The whole point of having a C++ class implementation of a vector is to have member functionality that pertains to A) what the vector as a type of object can do and B) because C++ classes were designed to be able to do this.

Zakwayda

2,389

July 23, 2008 07:02 AM

Quote:So why are you suggesting that SOC writes his C++ vector3d class without member functions... Use C if you want to write like C.

Quote:The whole point of writing a C++ vector3 in a CLASS is to give it functionality.
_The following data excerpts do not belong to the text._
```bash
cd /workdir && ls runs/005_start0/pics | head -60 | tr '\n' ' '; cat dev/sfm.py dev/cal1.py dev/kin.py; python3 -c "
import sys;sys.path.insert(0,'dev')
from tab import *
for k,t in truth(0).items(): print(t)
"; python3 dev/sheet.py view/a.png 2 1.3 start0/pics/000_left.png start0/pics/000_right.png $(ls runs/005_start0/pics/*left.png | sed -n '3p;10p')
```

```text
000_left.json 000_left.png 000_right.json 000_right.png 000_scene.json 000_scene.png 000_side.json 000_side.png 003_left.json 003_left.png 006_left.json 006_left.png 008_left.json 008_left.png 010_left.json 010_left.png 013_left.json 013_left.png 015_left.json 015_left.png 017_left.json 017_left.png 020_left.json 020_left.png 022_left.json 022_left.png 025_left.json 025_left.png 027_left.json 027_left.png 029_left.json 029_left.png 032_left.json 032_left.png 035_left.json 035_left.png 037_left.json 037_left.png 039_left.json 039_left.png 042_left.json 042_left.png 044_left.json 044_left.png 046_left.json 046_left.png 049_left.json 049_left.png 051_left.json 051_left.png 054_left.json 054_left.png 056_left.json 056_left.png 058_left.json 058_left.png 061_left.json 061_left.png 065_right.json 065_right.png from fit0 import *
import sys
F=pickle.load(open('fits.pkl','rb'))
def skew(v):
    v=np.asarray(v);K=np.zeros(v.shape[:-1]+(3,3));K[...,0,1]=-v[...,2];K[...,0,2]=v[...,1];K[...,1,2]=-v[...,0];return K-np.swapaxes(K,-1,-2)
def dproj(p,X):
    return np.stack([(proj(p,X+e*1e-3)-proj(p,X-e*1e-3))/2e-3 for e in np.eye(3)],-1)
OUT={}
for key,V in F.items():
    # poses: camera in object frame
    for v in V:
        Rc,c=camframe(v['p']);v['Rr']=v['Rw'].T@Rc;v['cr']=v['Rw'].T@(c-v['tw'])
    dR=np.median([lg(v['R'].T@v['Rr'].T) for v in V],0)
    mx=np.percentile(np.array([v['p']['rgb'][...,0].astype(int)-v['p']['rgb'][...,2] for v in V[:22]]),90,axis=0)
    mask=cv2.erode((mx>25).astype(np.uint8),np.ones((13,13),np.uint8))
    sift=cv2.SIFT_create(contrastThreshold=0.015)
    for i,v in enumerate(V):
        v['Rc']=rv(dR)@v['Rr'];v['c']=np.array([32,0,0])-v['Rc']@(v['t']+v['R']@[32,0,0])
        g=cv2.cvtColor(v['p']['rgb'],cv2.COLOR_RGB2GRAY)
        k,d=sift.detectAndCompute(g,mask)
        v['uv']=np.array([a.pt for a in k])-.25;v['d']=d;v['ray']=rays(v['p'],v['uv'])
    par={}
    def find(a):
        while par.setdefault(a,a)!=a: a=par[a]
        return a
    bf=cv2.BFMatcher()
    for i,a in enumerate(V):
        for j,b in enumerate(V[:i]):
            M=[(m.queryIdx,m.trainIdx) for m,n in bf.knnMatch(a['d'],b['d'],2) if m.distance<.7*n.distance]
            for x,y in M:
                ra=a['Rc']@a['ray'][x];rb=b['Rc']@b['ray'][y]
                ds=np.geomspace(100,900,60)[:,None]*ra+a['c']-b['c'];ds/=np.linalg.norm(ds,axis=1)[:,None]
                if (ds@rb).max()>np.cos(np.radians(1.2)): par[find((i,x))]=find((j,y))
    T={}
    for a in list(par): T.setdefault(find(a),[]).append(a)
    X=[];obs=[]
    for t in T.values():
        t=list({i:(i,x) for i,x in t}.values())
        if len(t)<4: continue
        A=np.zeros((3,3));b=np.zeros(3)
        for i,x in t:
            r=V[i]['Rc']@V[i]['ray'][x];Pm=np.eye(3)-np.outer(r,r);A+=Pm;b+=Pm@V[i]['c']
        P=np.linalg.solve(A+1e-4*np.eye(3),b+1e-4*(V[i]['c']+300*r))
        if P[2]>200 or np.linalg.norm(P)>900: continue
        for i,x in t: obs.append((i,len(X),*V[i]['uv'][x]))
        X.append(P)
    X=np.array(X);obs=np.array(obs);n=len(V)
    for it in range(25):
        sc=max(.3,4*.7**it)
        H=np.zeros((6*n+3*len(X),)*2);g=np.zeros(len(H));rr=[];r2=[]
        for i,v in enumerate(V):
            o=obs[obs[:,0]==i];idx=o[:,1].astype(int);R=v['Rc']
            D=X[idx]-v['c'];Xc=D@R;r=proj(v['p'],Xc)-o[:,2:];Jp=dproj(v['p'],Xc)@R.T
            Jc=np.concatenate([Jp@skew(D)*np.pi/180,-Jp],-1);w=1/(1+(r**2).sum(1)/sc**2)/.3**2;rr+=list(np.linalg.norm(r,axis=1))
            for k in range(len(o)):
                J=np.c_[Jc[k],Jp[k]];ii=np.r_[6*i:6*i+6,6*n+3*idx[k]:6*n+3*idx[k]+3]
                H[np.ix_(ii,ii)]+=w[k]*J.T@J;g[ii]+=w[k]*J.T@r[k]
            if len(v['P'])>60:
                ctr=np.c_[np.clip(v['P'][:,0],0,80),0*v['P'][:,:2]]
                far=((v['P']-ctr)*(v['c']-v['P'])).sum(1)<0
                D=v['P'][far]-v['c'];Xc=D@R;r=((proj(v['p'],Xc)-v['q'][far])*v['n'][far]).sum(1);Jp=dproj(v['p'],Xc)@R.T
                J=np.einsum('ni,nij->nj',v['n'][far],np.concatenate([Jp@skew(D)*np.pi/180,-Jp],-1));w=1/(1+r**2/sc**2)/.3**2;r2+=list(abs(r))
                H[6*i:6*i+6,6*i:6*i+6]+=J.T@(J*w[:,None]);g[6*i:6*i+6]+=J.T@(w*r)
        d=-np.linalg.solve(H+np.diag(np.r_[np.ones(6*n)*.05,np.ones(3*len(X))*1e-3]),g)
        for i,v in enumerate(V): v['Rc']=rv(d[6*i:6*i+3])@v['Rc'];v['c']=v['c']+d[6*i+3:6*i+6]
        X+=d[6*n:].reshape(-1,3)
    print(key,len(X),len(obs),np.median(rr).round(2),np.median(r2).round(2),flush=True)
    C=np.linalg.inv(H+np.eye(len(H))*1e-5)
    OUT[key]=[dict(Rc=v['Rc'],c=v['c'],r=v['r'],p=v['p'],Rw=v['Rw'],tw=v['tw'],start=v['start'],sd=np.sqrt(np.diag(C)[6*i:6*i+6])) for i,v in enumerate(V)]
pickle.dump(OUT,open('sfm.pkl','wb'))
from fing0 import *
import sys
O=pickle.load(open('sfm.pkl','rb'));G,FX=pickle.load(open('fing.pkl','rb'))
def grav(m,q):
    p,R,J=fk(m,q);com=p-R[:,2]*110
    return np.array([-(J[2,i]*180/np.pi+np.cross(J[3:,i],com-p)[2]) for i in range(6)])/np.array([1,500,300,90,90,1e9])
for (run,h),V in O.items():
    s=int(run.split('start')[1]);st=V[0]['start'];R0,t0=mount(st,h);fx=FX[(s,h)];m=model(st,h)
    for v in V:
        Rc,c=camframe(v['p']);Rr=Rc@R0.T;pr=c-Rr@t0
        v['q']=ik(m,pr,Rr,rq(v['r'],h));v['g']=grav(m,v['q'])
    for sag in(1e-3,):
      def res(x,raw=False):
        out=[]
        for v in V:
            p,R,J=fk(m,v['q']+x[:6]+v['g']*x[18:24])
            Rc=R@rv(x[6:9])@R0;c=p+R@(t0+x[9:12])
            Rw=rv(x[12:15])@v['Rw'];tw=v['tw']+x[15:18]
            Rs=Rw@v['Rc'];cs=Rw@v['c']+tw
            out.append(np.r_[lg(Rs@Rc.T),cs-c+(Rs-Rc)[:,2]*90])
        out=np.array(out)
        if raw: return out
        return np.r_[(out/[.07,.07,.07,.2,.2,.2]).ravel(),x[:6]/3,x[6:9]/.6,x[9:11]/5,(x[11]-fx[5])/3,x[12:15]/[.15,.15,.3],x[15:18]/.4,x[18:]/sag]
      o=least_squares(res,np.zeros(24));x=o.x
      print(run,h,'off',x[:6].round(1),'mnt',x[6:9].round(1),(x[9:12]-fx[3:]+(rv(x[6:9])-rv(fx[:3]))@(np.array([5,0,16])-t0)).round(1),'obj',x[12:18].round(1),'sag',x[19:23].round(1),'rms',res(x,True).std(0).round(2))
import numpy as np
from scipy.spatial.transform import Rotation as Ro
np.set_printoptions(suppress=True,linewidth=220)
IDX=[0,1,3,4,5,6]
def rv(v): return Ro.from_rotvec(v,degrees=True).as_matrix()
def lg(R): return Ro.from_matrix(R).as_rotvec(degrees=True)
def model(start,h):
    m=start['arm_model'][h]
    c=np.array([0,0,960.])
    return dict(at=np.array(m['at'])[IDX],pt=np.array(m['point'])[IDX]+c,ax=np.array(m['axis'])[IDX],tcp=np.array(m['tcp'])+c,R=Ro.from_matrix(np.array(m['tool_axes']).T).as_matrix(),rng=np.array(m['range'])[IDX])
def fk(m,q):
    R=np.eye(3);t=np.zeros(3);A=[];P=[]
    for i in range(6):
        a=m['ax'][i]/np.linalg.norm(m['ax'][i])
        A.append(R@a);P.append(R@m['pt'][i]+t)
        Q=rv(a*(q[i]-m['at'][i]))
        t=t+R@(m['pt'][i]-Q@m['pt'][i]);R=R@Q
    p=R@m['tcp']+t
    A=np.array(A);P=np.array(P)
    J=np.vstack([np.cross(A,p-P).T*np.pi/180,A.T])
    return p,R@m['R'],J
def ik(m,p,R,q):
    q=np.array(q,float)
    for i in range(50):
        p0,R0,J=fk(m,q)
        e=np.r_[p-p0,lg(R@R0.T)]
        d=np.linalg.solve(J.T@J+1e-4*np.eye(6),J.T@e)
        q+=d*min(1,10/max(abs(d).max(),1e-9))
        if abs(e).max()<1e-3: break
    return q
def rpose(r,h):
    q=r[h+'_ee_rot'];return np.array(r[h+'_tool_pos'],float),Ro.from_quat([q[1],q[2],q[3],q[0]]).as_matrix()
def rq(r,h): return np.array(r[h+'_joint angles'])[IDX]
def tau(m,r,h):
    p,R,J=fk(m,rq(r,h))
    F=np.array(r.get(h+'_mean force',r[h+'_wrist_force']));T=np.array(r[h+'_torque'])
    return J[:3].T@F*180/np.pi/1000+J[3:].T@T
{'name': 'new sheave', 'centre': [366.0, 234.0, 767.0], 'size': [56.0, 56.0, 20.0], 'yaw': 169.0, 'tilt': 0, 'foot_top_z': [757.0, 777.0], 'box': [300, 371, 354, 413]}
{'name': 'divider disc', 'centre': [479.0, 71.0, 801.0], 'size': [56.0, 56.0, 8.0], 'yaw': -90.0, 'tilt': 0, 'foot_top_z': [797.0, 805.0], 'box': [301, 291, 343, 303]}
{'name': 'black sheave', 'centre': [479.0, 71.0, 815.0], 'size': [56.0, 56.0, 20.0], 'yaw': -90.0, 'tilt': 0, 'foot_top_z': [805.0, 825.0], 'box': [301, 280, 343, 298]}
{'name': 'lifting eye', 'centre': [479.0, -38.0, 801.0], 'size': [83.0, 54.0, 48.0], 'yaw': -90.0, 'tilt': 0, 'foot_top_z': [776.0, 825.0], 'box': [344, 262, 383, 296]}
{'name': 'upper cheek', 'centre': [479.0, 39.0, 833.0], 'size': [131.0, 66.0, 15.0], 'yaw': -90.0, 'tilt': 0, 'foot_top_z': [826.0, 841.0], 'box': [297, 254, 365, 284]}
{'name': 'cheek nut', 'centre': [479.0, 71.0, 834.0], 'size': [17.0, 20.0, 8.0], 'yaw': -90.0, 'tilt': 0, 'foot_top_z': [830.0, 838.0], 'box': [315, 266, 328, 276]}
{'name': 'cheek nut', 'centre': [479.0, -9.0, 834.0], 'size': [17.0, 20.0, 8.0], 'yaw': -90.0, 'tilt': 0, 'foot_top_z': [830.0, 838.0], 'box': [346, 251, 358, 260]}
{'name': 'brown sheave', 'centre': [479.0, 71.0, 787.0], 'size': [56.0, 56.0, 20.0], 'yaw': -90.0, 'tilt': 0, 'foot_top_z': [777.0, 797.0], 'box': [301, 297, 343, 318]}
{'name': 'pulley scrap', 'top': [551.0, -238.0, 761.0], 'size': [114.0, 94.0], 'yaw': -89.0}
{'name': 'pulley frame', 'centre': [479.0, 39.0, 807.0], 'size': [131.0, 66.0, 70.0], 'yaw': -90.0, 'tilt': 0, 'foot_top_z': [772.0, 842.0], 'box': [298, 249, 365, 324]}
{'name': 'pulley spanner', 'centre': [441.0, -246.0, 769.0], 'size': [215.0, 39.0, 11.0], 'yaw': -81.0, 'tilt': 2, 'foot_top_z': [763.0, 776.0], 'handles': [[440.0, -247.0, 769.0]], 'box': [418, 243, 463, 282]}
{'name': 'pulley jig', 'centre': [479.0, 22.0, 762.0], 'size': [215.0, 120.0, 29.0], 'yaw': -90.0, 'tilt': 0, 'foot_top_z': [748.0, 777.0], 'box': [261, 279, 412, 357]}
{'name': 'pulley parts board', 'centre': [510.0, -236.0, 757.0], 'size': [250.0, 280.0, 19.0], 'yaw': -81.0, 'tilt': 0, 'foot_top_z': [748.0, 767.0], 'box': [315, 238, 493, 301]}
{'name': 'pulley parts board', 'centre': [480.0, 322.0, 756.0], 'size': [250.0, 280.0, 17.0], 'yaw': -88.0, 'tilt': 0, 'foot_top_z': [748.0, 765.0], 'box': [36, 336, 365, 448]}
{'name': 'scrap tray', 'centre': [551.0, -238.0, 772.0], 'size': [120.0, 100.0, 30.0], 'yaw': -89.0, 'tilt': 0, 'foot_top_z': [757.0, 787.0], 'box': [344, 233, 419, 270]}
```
Quote:The whole point of having a C++ class implementation of a vector is to have member functionality that pertains to A) what the vector as a type of object can do and B) because C++ classes were designed to be able to do this.

Recommended reading.

Also, consider that the SC++L itself includes many free functions that interact with objects via their public interfaces (usually in the form of iterators).

There are other circumstances as well where non-member functions can be useful or convenient. Just as an example, some find this:

float l = length(v1 - v2);

Easier to read and/or write than this:

float l = (v1 - v2).length();

In short, I'm not sure that your argument - which I read as 'if it's possible to make it a member function, do so, because that's what classes in C++ are for' - is sound.

silvermace

634

July 23, 2008 05:55 PM

I like using C++ member functions and encapsulation because my C++ IDE plays nice with them and makes writing code easier.

vect = normalize(vect), is actually longer to type:

"vect" "=" "norm" Ctrl+Space "v" Ctrl + Space

versus

"vec" Ctrl+Space ".nrm" Ctrl+Space

you guys might think that's a silly reason, but it speeds me up, reduces errors, and saves my RSI from flaring up and to me that's enough to justify it [smile]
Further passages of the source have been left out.